Генерал, поднявшийся было познакомиться с ещё одним своим однофамильцем, отошёл первым, и тут бросилось ему в глаза, как высокий артиллерист, стоя поодаль, усмехается и качает головой; и тем обидней показалась такая усмешка генералу, что парень на полторы головы возвышался над прочими, видимых признаков ранений или нашивок на погонах не имел, был с красивым, чуть матовым лицом и, видимо, смертной силы.
— Чему же вы смеётесь, гражданин? — недружелюбно и нацелясь в его громадный сапог, спросил генерал. — Этот Тимофей… как его по отчеству-то, молодайка?.. Арефьич?.. — недоверчиво протянул он. — Этот Тимофей Арефьич, может быть, ещё на площади в Киеве будет стоять, медный, рядом с нашим Тарасом. Мы-то с тобой друг за дружкой, как звенья танковой гусеницы, идём, а он умирал в одиночку, зная точно, что никто не придёт на помощь.
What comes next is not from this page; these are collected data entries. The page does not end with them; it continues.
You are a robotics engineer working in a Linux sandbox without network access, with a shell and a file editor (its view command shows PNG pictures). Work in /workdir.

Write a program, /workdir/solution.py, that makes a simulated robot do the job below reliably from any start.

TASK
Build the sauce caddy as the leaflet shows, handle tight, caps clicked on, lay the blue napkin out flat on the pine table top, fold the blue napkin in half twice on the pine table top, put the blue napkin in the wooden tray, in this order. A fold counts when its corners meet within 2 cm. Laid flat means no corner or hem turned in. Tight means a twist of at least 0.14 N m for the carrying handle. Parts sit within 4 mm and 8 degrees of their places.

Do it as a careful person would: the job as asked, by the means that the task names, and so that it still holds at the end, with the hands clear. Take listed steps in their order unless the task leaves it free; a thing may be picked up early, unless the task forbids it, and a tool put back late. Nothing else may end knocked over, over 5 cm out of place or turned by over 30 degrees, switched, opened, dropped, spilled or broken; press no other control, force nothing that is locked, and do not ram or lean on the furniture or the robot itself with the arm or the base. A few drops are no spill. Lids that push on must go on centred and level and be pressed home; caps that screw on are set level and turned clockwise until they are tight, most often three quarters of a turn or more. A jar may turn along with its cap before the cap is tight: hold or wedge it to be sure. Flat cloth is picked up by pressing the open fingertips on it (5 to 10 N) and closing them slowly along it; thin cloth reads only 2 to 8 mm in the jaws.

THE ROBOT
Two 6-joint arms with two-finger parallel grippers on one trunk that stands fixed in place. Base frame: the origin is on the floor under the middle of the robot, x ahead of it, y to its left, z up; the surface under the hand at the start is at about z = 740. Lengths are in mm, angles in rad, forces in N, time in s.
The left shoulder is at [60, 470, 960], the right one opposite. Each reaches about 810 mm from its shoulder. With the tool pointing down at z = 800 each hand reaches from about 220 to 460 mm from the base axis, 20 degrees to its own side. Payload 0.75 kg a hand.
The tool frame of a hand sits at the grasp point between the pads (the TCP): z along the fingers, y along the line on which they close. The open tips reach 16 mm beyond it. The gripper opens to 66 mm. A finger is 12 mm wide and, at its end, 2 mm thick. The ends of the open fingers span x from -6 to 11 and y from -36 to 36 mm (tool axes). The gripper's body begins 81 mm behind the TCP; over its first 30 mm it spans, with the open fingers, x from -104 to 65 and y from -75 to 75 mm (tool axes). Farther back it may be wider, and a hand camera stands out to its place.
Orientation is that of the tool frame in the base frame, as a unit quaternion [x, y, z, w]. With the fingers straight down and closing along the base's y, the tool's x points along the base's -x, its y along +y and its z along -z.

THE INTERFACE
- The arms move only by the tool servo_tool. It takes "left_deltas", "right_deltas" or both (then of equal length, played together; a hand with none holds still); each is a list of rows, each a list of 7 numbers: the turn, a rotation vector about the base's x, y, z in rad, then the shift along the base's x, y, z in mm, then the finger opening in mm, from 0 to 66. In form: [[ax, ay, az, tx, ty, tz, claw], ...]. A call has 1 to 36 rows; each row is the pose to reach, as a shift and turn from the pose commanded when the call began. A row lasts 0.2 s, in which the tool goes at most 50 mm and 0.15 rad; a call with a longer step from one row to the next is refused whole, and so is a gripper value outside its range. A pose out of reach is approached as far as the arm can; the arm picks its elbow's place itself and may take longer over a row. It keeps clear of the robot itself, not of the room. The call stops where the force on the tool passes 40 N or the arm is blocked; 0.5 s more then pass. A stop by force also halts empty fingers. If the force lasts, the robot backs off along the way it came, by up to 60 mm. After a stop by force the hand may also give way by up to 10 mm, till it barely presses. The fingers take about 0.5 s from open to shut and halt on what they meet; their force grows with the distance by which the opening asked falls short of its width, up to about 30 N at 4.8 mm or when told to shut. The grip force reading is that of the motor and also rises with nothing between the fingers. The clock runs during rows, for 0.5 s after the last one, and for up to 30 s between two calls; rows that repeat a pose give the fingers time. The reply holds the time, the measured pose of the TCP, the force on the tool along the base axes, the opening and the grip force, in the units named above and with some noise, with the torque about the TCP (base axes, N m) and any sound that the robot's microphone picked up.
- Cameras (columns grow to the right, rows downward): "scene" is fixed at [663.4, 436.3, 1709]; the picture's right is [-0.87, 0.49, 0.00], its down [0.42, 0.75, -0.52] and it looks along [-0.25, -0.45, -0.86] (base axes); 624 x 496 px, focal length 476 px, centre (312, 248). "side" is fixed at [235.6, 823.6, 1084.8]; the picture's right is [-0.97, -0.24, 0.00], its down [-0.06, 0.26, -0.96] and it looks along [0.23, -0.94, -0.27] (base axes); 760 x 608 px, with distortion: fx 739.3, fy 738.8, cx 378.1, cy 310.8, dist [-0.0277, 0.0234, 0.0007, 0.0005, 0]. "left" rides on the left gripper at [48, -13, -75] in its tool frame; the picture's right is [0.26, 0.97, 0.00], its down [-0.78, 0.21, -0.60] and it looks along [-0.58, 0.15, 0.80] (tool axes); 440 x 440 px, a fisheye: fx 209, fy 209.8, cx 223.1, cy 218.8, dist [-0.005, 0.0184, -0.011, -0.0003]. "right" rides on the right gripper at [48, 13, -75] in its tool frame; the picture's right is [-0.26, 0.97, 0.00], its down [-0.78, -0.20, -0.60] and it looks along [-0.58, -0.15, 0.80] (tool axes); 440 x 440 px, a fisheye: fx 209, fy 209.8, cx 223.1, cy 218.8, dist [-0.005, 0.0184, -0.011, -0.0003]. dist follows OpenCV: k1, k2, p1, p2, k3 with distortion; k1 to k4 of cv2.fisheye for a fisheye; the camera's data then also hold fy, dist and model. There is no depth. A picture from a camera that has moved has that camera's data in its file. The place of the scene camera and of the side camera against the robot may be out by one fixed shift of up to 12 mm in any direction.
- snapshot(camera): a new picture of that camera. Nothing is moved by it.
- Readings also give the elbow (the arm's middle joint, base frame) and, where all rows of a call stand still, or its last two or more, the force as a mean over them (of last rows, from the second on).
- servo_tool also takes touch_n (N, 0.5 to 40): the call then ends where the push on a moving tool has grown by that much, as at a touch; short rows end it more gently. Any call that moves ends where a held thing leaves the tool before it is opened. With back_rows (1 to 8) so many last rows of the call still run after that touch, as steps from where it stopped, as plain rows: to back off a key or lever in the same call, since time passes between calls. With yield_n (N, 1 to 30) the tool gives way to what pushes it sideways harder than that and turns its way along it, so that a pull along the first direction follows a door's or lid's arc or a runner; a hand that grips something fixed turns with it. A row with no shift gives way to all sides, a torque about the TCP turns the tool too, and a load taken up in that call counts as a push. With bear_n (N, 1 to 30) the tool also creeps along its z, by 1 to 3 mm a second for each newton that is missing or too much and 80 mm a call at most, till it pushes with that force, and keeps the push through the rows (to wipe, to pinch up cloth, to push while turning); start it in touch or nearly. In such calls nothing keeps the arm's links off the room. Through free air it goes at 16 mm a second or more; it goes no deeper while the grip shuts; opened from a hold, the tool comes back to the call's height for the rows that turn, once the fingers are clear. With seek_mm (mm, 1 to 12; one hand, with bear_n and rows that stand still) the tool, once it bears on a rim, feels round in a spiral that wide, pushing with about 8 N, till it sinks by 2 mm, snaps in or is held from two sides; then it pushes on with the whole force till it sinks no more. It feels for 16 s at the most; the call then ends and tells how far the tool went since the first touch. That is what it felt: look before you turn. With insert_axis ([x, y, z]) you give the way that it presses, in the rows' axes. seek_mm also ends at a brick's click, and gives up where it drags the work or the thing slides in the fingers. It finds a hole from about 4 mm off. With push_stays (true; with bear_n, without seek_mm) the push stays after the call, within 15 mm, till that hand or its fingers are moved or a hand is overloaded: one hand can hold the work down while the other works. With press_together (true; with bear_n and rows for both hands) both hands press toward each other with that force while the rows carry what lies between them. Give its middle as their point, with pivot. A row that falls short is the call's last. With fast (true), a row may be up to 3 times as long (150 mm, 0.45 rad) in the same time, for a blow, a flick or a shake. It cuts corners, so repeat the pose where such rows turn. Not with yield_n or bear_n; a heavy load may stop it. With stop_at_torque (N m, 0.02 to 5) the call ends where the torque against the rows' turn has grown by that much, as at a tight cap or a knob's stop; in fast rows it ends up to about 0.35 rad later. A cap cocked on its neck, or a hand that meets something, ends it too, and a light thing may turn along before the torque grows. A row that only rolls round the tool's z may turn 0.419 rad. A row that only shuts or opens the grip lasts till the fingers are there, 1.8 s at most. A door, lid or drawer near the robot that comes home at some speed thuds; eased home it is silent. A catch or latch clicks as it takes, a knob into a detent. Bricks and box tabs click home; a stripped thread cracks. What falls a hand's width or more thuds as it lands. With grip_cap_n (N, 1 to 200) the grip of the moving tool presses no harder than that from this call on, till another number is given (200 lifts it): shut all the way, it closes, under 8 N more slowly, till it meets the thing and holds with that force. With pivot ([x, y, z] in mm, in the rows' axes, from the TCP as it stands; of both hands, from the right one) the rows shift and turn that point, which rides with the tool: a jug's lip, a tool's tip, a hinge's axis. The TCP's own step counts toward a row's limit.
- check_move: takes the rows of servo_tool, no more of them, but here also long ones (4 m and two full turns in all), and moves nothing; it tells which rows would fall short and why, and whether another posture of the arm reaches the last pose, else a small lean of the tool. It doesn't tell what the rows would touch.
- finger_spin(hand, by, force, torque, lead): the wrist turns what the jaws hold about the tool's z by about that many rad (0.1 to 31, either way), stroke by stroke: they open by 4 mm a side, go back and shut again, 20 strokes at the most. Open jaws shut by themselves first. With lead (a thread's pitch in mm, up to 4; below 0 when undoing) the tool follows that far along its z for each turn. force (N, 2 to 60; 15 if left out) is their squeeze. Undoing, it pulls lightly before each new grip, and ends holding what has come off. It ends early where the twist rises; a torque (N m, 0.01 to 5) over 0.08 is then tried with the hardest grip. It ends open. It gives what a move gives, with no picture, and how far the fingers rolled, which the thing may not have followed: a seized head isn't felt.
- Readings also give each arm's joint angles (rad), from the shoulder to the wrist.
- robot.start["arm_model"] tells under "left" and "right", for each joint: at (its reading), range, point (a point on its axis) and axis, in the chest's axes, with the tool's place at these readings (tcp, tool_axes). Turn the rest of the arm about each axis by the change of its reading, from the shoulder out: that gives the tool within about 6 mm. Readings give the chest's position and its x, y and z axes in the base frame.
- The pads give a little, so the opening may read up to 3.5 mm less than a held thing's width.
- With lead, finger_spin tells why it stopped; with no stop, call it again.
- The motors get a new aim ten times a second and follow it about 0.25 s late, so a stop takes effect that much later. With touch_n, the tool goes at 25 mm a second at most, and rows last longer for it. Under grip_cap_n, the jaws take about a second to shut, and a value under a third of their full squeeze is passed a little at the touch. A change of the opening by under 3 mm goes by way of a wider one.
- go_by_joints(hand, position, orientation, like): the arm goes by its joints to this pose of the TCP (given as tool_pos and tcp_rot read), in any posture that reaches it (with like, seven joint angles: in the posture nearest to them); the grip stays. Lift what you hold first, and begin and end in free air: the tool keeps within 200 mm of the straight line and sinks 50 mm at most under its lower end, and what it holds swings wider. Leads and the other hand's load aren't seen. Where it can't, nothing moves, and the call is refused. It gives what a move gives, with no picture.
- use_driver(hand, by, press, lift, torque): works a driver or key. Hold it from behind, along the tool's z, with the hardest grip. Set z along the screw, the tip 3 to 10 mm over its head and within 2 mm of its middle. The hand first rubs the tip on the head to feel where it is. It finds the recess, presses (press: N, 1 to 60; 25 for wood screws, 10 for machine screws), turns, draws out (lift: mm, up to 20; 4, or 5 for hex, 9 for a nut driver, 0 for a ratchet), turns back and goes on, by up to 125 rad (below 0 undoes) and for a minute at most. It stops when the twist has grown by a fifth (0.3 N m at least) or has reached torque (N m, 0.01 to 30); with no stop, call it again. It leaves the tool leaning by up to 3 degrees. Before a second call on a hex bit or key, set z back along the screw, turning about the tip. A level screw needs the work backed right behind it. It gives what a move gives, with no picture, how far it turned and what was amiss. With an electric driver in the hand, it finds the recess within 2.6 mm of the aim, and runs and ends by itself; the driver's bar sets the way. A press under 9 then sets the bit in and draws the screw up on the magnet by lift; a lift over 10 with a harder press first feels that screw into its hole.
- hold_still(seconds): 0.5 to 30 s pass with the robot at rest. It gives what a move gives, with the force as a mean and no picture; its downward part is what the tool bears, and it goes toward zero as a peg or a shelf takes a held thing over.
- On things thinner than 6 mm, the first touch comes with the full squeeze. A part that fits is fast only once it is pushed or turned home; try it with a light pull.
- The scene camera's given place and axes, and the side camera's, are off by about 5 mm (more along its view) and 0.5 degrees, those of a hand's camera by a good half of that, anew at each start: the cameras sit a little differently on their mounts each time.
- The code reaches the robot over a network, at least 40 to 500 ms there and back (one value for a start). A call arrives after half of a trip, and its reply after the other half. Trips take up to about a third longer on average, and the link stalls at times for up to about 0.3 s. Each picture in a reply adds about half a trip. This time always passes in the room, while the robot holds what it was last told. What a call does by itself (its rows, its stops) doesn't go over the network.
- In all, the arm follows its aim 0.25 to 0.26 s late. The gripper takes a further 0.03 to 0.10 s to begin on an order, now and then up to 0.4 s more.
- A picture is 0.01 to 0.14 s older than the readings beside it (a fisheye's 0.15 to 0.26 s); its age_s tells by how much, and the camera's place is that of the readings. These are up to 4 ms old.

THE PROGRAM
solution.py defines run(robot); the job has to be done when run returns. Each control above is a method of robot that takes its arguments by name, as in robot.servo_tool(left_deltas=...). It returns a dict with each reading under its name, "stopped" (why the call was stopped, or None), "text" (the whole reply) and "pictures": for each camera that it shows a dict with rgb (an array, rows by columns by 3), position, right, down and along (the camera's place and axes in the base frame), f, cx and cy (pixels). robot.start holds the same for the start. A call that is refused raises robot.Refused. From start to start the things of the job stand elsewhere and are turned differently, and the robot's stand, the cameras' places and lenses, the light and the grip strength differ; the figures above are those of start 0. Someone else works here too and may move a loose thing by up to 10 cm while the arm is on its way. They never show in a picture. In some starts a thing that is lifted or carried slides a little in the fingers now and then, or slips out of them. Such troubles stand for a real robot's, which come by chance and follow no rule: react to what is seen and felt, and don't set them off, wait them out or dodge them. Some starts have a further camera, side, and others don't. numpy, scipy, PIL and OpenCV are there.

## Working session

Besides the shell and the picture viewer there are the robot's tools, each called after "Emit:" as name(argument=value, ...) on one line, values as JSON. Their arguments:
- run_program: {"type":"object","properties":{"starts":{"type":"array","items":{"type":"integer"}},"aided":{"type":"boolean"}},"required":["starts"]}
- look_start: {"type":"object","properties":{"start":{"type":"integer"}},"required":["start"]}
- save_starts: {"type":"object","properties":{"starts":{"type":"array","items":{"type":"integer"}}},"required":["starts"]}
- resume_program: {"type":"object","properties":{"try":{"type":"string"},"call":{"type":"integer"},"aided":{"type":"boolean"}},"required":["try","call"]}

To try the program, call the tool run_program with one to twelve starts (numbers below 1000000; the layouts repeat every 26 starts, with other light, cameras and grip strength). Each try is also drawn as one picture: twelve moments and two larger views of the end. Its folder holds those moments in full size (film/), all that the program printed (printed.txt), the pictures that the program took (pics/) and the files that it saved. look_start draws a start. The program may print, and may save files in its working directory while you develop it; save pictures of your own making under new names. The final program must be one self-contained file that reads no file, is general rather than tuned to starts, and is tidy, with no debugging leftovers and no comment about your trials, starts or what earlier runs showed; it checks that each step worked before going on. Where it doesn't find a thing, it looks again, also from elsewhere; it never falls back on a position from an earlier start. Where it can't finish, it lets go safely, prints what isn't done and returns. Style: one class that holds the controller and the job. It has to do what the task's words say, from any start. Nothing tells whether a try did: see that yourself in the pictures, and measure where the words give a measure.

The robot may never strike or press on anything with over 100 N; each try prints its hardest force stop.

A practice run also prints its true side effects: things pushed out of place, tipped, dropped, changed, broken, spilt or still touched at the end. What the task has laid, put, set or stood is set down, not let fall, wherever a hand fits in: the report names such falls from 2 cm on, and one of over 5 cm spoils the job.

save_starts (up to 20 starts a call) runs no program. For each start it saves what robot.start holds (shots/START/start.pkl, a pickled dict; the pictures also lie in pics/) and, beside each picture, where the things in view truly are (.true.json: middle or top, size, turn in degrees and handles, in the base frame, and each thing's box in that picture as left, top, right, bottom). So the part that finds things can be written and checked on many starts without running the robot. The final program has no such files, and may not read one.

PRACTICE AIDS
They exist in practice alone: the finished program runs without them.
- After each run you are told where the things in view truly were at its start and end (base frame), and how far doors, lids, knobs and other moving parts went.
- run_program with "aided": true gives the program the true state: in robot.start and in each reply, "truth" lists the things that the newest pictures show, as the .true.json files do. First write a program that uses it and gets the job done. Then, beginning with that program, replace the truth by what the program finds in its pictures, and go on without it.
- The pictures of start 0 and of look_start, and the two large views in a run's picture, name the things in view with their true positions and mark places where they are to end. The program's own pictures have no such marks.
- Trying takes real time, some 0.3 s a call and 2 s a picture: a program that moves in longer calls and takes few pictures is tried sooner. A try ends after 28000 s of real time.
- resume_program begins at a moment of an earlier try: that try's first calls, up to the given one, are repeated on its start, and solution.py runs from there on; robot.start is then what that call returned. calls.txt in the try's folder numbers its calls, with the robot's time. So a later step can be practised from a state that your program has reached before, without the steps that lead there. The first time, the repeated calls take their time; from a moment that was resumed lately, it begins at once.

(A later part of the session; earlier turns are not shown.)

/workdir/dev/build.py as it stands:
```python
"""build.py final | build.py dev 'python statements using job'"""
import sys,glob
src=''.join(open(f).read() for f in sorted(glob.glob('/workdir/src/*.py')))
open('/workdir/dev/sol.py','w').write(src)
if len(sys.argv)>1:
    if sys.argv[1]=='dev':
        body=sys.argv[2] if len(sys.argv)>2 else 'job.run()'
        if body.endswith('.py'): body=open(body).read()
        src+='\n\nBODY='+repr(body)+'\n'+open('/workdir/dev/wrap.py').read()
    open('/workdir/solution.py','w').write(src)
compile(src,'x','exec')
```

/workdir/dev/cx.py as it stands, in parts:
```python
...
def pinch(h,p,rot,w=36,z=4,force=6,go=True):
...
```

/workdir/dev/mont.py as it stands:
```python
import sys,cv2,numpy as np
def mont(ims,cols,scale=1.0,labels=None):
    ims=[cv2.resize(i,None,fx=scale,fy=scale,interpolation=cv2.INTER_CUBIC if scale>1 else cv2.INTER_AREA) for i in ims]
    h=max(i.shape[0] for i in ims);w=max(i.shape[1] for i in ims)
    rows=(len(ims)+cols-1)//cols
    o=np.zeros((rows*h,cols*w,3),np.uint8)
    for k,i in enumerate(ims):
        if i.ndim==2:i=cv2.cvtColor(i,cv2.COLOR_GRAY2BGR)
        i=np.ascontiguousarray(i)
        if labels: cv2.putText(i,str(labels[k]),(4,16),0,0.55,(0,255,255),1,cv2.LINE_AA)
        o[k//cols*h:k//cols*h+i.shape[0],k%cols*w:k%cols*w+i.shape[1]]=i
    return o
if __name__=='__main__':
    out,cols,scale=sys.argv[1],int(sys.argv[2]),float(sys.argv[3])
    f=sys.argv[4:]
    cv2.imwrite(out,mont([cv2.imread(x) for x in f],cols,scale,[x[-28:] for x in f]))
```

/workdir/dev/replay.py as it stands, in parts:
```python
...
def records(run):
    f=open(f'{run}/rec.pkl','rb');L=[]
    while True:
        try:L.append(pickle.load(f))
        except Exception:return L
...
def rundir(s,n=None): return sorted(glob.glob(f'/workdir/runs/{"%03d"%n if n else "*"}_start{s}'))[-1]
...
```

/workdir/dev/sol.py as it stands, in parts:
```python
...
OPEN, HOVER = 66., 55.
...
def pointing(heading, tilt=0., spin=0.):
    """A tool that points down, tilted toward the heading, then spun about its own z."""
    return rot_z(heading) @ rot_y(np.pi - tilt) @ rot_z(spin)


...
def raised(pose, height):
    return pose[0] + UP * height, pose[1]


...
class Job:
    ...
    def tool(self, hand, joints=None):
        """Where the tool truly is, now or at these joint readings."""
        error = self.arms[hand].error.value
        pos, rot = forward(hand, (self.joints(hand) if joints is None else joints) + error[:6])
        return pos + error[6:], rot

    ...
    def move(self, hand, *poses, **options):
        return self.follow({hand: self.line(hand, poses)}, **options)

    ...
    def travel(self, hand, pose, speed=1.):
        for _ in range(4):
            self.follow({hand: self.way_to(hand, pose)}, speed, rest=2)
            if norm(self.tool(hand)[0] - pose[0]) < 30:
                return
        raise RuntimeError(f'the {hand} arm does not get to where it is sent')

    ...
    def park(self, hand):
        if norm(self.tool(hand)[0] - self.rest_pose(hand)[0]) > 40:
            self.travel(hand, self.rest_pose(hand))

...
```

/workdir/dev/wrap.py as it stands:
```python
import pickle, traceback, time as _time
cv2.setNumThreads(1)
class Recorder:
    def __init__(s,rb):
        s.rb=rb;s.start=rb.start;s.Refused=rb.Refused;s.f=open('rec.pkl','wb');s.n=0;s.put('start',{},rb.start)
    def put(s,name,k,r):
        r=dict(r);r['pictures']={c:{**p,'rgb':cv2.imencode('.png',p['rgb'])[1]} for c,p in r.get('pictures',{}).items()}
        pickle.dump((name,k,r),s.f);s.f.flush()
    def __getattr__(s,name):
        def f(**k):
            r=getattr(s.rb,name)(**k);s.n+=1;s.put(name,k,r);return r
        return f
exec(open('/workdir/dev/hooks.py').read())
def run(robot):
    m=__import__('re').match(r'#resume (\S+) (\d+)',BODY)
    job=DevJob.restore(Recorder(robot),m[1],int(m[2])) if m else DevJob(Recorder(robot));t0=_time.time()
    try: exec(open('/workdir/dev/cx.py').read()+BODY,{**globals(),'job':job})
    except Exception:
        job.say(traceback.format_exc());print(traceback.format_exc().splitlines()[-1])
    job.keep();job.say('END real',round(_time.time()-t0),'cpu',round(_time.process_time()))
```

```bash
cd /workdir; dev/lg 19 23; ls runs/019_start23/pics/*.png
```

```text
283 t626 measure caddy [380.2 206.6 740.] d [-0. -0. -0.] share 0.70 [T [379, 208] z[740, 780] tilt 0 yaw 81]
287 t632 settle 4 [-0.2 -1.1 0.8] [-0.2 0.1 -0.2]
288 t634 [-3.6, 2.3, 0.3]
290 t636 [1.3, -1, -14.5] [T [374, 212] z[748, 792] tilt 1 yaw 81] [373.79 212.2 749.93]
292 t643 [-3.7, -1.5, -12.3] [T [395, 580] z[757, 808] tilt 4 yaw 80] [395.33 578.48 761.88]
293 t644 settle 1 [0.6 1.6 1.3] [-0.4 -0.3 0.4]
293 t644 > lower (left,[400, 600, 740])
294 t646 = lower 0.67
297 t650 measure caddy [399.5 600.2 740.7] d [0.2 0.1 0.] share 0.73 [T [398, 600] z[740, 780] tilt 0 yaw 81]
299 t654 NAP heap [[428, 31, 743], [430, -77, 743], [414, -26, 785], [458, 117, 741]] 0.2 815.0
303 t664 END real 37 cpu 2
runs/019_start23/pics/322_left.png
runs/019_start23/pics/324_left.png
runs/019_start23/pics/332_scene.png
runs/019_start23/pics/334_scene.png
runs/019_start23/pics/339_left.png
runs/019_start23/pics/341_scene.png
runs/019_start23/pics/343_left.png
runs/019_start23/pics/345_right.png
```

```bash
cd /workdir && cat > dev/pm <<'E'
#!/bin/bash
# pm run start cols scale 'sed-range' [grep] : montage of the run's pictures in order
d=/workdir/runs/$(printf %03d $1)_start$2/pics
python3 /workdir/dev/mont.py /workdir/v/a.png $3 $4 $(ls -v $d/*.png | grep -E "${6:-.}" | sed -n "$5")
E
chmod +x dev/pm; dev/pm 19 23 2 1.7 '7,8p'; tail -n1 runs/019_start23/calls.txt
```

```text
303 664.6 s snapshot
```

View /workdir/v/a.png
— Дозвольте разъяснить, товарищ генерал… — смущённо заговорил артиллерист.
— Нечего и разъяснять. А знаешь, чтó на передовой сделали бы из тебя за такой смешок? — оборвал его, рванувшись от двери, кто-то из шофёров.
— Нет, уж дозвольте разъяснить тогда, товарищ генерал, — нахмурясь, повторил красноармеец. — Это я на Германию дивуюсь. У нас, на Ваге, ежели так с соседями обращаться, в одночасье изведут, уголёчка на развод не оставят. Вот у меня, ребята смеются, кулак два кила весит… и то в будний день, пока не рассержусь! Я им медведя, однова, наповал уложил…
— Стреляного! — подзадорил сбоку усач, и вид у него был такой, словно раздувал поднимающееся пламя.
— А хоть бы стреляного. Ты меня опробуй, как жить надоест! — и оглядел для проверки костистое, досиня, образование на конце правой своей руки. — С чего ж они с нами так, товарищ генерал? Али пустыни непроходные промеж нас лежат, али горы высокие… и те перешагнуть можно!.. Неосторожность какая…
— Ладно, помолчи, не волнуйся! — сказали со стороны.